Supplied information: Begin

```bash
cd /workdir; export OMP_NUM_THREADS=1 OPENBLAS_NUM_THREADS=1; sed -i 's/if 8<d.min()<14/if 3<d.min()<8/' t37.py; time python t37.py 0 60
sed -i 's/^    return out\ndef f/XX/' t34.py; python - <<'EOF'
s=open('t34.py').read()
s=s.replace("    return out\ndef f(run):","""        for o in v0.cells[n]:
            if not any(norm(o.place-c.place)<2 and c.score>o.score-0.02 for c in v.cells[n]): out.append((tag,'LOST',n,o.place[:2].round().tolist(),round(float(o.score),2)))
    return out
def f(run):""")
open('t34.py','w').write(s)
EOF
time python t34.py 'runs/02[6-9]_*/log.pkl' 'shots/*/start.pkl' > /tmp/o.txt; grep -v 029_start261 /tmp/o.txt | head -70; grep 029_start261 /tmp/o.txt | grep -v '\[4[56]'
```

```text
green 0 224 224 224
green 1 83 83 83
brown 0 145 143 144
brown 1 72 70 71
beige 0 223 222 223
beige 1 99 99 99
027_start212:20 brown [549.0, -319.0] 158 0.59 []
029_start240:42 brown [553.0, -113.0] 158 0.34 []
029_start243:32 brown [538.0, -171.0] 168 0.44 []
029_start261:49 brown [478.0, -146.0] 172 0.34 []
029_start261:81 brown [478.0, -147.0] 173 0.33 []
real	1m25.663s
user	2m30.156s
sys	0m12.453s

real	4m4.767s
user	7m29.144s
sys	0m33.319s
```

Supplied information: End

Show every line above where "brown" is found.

brown 0 145 143 144
brown 1 72 70 71
027_start212:20 brown [549.0, -319.0] 158 0.59 []
029_start240:42 brown [553.0, -113.0] 158 0.34 []
029_start243:32 brown [538.0, -171.0] 168 0.44 []
029_start261:49 brown [478.0, -146.0] 172 0.34 []
029_start261:81 brown [478.0, -147.0] 173 0.33 []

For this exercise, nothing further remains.